Aku menelan getir di tenggorokan. Tenggorokan yang terasa kering seolah menelan bara api. Pilihan macam apa ini? Pilihan yang bahkan bukan benar-benar pilihan. Karena apapun jawabanku… aku tetap kalah.

Aku bisa saja menolak. Tapi aku tahu persis konsekuensinya.

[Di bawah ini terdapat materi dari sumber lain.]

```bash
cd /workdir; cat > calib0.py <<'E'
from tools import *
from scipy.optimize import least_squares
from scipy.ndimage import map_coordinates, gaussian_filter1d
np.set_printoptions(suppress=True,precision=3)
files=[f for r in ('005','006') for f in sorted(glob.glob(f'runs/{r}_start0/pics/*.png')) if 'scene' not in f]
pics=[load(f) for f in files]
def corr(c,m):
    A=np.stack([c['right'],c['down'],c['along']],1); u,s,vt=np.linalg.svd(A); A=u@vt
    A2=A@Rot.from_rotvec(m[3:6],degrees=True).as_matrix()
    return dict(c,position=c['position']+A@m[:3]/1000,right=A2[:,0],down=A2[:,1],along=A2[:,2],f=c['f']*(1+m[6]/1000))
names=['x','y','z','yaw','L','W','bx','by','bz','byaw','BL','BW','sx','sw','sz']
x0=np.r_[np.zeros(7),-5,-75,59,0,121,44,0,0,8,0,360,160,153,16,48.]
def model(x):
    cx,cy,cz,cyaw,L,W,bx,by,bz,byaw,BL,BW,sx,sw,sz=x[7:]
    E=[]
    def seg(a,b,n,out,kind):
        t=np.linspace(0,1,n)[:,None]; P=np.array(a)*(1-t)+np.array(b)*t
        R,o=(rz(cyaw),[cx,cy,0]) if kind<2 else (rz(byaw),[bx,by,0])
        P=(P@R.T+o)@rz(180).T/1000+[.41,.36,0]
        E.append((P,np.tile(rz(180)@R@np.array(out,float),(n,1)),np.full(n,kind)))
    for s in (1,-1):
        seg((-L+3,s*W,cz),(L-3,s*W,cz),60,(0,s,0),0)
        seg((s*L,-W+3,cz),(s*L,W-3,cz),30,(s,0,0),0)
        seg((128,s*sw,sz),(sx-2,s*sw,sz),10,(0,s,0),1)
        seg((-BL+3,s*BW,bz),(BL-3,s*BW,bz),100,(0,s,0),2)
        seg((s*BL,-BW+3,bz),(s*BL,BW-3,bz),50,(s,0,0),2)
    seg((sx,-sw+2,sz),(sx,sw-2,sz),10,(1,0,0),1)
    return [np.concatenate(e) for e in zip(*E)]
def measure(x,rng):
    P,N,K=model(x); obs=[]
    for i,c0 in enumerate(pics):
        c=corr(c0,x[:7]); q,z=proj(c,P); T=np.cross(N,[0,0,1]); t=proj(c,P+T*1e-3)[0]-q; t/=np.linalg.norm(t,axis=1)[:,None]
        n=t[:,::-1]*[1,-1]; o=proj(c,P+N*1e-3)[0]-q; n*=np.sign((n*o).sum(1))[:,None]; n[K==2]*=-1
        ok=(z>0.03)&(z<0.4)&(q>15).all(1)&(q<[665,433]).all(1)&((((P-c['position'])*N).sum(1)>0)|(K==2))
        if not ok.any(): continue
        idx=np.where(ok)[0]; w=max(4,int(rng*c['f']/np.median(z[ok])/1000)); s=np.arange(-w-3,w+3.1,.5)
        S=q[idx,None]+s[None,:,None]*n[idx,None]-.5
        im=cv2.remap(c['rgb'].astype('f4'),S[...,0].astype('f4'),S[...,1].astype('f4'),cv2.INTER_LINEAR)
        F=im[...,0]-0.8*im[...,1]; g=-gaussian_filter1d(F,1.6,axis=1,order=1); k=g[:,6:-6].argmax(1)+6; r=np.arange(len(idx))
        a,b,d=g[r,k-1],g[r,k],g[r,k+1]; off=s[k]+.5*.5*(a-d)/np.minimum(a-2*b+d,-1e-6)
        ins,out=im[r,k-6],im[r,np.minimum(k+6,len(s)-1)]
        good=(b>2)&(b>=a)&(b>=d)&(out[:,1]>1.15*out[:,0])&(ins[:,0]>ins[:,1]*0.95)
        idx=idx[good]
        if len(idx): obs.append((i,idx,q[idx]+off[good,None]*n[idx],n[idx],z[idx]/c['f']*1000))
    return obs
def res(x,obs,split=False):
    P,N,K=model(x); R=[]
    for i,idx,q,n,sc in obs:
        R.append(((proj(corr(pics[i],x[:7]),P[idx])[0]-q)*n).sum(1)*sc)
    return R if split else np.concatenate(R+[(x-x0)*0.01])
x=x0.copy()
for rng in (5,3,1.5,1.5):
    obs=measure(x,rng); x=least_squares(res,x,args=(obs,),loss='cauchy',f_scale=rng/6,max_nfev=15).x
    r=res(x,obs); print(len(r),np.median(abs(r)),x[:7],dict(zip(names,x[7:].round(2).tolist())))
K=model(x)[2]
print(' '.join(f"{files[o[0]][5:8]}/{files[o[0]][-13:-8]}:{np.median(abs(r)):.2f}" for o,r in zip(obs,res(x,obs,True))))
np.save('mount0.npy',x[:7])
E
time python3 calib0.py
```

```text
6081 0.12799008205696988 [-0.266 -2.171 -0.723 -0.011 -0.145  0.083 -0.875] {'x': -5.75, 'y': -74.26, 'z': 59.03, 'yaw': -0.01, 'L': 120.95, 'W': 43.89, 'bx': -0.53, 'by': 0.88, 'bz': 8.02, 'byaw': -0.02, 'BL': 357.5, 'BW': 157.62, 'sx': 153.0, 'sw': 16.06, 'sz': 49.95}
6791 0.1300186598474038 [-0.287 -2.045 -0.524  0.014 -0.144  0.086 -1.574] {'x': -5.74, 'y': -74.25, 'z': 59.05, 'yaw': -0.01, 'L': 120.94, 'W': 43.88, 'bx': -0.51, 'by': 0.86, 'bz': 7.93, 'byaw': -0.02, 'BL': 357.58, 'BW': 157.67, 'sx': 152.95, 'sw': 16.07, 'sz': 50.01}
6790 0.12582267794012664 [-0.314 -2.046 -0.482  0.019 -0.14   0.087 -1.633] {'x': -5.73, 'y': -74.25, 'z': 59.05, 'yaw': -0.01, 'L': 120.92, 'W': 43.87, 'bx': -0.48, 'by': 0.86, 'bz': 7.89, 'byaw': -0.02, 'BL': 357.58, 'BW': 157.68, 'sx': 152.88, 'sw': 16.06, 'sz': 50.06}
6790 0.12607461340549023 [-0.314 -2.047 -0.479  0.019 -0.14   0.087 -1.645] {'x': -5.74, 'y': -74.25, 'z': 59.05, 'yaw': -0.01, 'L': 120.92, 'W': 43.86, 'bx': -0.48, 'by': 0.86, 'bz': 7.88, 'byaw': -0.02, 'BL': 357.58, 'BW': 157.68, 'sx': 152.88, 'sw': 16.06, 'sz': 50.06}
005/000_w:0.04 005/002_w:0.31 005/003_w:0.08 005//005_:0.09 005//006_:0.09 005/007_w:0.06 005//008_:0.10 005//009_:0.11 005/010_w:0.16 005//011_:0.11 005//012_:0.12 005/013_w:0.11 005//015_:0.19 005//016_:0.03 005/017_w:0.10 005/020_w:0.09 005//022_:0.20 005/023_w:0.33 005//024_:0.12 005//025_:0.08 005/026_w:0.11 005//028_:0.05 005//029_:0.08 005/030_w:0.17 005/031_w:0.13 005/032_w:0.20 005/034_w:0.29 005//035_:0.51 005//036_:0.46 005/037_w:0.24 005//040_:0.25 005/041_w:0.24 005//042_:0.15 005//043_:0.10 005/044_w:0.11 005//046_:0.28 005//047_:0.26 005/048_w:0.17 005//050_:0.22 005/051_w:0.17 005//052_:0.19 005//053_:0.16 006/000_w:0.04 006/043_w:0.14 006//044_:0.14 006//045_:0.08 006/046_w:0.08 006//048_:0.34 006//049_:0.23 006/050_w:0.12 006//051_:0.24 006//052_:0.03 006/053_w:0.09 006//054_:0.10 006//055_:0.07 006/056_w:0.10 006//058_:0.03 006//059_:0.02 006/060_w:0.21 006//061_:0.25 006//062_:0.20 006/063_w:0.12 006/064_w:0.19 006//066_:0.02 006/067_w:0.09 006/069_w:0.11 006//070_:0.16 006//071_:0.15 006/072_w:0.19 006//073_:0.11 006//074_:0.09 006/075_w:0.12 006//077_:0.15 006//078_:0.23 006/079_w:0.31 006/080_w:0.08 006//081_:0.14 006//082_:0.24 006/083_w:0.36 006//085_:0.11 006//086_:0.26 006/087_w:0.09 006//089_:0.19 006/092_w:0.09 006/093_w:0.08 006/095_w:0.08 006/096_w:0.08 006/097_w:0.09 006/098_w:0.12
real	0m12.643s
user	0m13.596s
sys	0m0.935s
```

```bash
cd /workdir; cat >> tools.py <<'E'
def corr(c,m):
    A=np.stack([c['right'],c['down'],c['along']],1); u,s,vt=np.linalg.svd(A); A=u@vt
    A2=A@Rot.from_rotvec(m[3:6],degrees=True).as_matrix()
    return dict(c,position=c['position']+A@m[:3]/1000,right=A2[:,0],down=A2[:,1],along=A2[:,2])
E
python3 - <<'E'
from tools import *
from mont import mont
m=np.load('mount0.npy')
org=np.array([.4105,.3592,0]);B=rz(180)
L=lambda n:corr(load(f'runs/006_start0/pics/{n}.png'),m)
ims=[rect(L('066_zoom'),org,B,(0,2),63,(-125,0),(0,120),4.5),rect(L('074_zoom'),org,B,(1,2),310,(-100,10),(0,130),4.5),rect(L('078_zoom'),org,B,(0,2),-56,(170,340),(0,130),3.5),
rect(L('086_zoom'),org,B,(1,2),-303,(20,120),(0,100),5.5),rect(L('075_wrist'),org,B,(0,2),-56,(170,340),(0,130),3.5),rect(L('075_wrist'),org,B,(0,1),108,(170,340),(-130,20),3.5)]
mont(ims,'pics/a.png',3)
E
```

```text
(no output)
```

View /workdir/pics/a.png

Keluargaku. Ibuku. Adikku. Hidup mereka akan tamat dalam sekejap hanya karena ulah ayah yang bodoh dan serakah itu.

Tapi menerima?

Itu artinya aku menyerahkan seluruh harga diriku… pada pria sekejam Arzandra Adrasta.

"Satu malam," lanjutnya, senyumnya tipis penuh jebakan. "Untuk memutuskan. Datang padaku… atau bersiap kehilangan segalanya."

Dan saat itu, aku benar-benar paham…

Dunia ini memang tidak pernah adil untuk orang kecil sepertiku.

Terutama… ketika lawanmu adalah Arzandra Adrasta.

PCTA 2

Langit senja mulai meredup saat Rania melangkah gontai menuju ke rumahnya. Setiap langkah terasa berat, seolah dunia menimpakan seluruh bebannya di pundak. Begitu memasuki rumah, Rania langsung menuju ke dalam kamarnya tanpa menyapa siapapun. Pintu kamarnya ditutup rapat, mengisolasi dirinya dari dunia luar.

Di dalam kamar yang remang remang, Rania berdiri terpaku menatap bayangannya sendiri di cermin. Kedua matanya sembab dan wajahnya pucat pasi, mencerminkan badai emosi yang berkecamuk di dalam dirinya.

Perlahan ia merosot ke lantai, punggungnya bersandar pada dinding kamarnya yang dingin. Air mata yang sejak tadi tertahan, akhirnya mengalir deras membasahi pipinya.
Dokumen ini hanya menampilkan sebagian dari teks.